Before anyone starts jumping up and down shouting, “Yay, climate change isn’t our fault,” bear in mind that the temperature cycles for which Jupiter and Venus may be responsible occur over a very long time, extending before we got here and continuing after. The orbital reshaping is “pretty far down on the list of so many other things that can affect climate on times scales that matter to us,” says Kent.

This gravitational effect has been suspected for some time but never traced back as far as the new research goes: 215 million years. “It’s an astonishing result because this long cycle, which had been predicted from planetary motions through about 50 million years ago, has been confirmed through at least 215 million years ago,” Kent tells Rutgers Today.

How the cycles were discovered

Kent and his colleagues discovered the pattern while digging in Arizona’s Petrified Forest National Park for evidence of magnetic-polarity reversals in Earth’s past. One core, in particular, taken from the Chinle Formation, was 1,700 feet long, reaching down and back to the Triassic era from 202 to 253 million years ago.

The telltale core. (Photo: Rutgers Today)

When they compared the 2.5-inch-diameter core to others extracted from New Jersey’s Newark Basin, they found a number of patterns that aligned to Earth’s orbits of the sun, but one demanded their attention: it occurred every 405,000 years. “There are other, shorter, orbital cycles, but when you look into the past, it’s very difficult to know which one you’re dealing with at any one time, because they change over time,” Kent explains, but the “beauty of this one is that it stands alone. It doesn’t change. All the other ones move over it.”

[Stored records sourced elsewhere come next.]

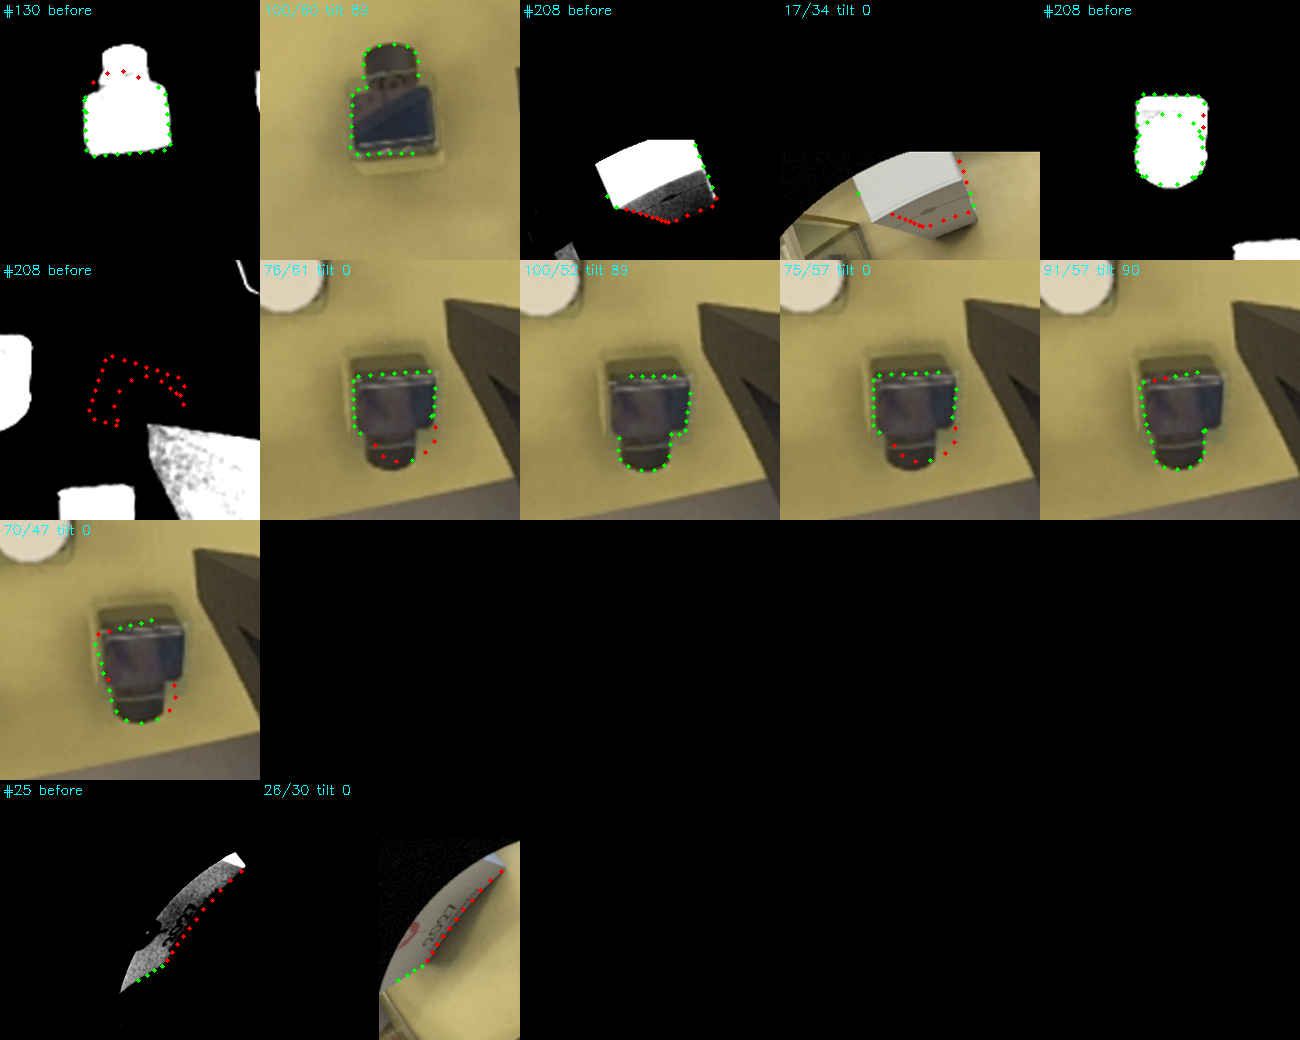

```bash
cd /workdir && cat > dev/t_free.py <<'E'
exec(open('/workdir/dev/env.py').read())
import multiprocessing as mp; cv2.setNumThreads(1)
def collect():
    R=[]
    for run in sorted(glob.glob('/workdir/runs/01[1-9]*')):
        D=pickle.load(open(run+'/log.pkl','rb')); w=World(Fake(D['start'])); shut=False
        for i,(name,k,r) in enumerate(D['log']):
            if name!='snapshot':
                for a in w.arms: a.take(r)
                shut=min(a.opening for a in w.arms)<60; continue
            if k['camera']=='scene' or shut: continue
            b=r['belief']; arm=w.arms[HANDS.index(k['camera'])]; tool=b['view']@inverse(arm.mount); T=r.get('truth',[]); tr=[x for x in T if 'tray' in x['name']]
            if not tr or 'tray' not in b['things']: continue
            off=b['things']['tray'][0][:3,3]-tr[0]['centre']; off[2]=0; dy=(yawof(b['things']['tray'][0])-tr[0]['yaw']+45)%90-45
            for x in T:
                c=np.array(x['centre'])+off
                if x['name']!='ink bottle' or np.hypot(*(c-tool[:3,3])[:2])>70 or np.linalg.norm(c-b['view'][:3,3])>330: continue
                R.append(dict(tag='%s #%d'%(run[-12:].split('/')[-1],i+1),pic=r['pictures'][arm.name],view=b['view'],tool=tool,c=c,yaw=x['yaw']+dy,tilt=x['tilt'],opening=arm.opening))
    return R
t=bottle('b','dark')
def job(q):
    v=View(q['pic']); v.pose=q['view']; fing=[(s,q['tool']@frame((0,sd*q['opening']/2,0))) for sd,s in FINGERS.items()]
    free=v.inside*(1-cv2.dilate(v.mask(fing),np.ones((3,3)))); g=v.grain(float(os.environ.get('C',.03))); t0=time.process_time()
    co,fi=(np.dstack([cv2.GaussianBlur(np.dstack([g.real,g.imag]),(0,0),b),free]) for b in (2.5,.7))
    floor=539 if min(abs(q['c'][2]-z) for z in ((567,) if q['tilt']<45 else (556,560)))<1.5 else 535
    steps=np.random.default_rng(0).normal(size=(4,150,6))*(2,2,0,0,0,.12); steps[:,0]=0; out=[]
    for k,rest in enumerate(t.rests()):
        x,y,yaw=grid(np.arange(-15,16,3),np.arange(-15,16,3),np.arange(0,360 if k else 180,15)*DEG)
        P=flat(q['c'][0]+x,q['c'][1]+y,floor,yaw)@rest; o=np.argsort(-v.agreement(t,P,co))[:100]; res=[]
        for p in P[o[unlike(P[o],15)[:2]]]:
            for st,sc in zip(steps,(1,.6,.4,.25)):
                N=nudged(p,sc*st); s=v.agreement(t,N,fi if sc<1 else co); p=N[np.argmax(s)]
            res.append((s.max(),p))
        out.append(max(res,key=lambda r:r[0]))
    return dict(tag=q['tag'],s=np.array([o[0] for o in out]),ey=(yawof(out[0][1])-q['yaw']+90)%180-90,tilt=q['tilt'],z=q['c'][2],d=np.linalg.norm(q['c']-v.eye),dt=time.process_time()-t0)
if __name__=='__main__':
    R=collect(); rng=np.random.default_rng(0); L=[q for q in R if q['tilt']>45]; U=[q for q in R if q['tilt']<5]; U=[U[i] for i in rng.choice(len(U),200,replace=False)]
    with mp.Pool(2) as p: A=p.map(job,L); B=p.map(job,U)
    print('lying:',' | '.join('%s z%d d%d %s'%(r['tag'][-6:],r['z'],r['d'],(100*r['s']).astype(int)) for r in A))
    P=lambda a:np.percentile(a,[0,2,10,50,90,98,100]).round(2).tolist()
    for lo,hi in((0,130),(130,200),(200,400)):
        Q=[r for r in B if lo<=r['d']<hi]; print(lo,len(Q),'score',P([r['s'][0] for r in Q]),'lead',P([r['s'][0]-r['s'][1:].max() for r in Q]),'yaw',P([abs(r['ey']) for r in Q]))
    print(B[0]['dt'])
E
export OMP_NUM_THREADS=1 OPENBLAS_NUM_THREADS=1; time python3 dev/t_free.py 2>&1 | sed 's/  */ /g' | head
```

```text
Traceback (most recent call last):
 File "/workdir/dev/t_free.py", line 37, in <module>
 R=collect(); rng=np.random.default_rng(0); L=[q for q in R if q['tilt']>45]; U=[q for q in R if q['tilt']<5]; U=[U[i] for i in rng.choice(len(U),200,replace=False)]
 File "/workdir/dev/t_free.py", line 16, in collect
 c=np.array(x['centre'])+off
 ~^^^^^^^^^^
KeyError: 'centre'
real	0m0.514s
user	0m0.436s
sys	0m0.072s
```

Why it affects our weather

Explaining the climate ramifications of his discovery, Kent says, “The climate cycles are directly related to how Earth orbits the sun and slight variations in sunlight reaching Earth lead to climate and ecological changes.” It may be just a 5° misshaping, but it’s enough to make its impact felt and to leave a signature behind. And it’s amazing that celestial bodies so far away—Jupiter is 588 million kilometers from Earth, and Venus is 261 million—can nonetheless impact our climate.